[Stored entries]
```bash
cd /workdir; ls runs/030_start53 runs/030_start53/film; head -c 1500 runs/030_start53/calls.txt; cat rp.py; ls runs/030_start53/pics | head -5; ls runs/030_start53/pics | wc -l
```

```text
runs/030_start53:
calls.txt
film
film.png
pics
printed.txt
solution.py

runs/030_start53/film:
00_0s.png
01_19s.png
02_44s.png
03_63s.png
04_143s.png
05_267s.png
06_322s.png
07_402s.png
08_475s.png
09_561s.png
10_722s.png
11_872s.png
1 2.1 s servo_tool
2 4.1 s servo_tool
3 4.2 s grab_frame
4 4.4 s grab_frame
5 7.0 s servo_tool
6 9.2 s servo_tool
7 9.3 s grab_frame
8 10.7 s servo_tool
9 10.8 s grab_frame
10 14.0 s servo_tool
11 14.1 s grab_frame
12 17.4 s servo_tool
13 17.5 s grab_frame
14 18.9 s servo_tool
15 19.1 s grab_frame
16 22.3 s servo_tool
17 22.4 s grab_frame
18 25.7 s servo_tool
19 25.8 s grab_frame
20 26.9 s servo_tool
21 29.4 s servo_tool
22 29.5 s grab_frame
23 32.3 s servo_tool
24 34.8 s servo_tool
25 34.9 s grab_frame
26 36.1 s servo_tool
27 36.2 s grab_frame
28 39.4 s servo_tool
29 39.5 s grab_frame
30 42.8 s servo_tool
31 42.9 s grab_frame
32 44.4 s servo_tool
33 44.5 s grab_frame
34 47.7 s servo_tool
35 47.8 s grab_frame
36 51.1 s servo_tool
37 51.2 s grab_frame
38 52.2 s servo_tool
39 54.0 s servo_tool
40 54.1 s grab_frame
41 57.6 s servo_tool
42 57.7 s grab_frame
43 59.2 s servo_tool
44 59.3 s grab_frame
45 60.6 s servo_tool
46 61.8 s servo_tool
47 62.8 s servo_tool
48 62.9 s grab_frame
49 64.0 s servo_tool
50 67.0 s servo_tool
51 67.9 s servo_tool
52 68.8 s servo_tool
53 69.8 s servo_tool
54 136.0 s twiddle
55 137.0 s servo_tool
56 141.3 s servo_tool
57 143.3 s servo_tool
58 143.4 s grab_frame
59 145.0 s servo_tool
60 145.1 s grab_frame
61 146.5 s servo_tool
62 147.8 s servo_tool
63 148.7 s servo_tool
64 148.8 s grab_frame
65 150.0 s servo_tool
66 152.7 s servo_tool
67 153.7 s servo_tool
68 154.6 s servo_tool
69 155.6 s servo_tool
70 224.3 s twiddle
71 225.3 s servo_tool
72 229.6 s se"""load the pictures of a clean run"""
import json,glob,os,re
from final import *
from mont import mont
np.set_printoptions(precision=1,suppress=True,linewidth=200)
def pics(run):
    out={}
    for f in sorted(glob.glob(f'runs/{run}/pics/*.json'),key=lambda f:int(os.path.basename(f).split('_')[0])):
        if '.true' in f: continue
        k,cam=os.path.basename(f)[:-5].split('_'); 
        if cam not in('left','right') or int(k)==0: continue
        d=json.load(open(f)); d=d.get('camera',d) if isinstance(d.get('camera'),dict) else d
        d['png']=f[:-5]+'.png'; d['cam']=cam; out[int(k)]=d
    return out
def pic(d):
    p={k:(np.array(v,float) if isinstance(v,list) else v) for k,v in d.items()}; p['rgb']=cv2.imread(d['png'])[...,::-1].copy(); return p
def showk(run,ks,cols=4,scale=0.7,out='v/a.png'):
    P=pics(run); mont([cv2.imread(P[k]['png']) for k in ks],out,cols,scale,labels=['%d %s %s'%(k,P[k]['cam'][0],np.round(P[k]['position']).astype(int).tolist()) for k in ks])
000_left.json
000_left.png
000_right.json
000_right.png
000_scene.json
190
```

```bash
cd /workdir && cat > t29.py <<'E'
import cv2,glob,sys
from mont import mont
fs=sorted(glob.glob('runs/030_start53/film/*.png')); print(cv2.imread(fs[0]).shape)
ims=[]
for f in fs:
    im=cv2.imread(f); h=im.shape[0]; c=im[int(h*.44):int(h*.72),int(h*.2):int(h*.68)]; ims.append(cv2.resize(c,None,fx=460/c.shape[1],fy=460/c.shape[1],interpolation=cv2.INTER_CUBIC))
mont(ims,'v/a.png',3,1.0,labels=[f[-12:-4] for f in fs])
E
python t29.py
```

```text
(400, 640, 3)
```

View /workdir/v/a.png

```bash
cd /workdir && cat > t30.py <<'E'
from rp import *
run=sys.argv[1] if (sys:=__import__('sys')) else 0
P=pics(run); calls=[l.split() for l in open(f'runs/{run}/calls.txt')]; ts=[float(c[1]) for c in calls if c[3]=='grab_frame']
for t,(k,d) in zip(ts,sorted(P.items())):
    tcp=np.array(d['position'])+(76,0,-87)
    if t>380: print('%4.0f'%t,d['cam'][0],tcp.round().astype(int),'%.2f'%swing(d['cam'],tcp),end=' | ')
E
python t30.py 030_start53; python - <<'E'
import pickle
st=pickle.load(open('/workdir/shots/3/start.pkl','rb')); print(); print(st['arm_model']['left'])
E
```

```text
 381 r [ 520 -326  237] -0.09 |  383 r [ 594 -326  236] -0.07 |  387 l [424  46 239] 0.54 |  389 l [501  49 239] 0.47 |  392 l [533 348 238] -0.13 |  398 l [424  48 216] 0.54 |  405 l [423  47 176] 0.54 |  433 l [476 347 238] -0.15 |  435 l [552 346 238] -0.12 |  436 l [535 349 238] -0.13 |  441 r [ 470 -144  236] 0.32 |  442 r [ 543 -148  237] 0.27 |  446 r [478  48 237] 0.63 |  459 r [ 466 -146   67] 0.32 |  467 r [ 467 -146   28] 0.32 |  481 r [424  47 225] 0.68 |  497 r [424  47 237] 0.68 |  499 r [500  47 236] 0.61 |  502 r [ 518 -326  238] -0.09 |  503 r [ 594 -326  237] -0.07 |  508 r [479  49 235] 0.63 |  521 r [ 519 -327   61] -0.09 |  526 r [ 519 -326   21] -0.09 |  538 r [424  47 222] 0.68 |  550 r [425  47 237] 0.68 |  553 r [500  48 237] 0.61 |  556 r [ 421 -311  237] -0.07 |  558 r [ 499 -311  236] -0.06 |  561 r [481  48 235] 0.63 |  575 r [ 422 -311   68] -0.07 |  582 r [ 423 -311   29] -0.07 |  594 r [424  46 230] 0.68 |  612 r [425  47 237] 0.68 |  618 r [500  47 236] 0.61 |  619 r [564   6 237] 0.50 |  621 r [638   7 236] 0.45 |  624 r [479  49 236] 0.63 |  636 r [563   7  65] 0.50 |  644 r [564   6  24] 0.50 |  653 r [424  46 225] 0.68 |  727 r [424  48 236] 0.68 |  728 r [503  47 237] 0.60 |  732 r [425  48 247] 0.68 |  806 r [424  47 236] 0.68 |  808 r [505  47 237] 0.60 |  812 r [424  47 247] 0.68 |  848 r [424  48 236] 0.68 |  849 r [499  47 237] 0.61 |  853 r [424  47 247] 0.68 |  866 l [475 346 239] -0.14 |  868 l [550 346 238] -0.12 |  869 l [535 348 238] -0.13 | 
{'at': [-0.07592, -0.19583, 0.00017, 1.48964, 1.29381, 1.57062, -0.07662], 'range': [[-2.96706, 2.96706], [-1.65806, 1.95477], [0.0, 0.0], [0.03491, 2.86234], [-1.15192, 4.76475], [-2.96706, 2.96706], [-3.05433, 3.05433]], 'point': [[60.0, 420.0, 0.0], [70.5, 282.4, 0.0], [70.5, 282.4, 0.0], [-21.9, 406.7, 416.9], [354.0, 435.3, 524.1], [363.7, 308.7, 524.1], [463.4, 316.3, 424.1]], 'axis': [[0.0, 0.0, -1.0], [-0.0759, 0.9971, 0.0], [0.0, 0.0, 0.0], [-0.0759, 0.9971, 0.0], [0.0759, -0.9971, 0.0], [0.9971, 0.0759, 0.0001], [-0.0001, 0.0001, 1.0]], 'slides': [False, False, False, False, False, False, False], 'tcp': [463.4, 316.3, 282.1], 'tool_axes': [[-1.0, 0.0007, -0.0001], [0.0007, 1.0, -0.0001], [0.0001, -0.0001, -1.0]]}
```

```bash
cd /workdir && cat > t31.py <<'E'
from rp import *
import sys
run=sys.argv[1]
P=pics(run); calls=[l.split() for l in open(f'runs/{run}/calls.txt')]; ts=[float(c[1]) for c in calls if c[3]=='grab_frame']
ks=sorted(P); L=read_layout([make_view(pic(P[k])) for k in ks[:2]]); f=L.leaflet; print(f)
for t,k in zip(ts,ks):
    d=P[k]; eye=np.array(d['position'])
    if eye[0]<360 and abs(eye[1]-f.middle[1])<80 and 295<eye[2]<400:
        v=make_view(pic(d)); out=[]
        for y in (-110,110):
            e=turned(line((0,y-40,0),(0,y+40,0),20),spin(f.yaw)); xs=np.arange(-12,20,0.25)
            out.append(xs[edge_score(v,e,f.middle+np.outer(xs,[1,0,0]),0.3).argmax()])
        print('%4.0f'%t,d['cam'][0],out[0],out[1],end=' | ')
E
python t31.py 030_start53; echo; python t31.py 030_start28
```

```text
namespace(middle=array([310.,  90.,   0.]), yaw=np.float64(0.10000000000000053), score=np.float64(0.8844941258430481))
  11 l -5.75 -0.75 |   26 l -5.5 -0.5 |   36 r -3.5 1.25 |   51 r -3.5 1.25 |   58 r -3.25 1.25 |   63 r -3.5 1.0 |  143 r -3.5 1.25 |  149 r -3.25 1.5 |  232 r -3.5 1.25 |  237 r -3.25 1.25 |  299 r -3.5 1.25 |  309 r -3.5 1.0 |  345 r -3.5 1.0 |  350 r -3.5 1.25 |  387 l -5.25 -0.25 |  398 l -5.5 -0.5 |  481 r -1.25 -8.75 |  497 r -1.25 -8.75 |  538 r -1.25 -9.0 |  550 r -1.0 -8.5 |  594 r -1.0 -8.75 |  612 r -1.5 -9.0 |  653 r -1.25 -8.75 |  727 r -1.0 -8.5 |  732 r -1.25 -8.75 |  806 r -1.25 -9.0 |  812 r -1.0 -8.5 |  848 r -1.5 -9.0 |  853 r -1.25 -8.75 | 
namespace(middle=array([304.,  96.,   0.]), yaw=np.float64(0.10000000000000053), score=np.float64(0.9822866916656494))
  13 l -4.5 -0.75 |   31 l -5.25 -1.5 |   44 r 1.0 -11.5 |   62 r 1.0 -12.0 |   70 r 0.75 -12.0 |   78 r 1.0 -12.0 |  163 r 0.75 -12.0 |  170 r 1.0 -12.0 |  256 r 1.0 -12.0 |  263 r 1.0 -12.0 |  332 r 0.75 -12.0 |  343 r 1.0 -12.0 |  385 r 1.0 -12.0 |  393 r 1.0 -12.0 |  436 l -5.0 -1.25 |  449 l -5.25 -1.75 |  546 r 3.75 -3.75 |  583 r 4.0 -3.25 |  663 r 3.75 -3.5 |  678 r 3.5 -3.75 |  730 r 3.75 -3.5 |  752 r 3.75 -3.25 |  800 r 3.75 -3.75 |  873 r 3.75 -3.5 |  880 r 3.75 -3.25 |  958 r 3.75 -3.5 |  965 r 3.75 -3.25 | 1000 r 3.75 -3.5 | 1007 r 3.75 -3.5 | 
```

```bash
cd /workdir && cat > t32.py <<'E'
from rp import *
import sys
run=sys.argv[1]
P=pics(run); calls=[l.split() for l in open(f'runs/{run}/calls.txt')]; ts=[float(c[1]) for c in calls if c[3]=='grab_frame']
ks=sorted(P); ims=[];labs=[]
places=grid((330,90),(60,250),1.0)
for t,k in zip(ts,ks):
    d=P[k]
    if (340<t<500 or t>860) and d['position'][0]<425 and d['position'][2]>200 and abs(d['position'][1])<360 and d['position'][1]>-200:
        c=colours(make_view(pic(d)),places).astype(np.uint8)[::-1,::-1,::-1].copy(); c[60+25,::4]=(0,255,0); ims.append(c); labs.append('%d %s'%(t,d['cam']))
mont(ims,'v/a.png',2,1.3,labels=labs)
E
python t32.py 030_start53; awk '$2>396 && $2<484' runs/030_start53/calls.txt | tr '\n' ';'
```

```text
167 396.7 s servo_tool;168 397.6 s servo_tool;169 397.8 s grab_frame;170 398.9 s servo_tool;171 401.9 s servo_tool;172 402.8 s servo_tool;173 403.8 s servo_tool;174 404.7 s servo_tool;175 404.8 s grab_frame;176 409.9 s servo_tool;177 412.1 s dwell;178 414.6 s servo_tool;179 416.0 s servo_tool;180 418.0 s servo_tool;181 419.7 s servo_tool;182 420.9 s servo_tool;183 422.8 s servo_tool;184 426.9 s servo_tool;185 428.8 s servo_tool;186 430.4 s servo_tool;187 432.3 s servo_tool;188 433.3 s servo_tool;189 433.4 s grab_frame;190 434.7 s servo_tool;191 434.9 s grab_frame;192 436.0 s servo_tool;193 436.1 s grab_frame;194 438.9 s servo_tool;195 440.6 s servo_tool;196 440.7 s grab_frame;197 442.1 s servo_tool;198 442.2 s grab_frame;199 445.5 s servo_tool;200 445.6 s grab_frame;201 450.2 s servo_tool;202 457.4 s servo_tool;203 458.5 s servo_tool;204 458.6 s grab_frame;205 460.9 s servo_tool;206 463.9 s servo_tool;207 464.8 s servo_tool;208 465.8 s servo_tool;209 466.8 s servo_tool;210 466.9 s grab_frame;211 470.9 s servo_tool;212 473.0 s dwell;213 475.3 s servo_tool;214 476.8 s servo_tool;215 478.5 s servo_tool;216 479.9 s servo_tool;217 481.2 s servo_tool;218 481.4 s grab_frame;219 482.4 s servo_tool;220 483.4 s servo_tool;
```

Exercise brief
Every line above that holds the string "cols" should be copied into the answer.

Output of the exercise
def showk(run,ks,cols=4,scale=0.7,out='v/a.png'):
    P=pics(run); mont([cv2.imread(P[k]['png']) for k in ks],out,cols,scale,labels=['%d %s %s'%(k,P[k]['cam'][0],np.round(P[k]['position']).astype(int).tolist()) for k in ks])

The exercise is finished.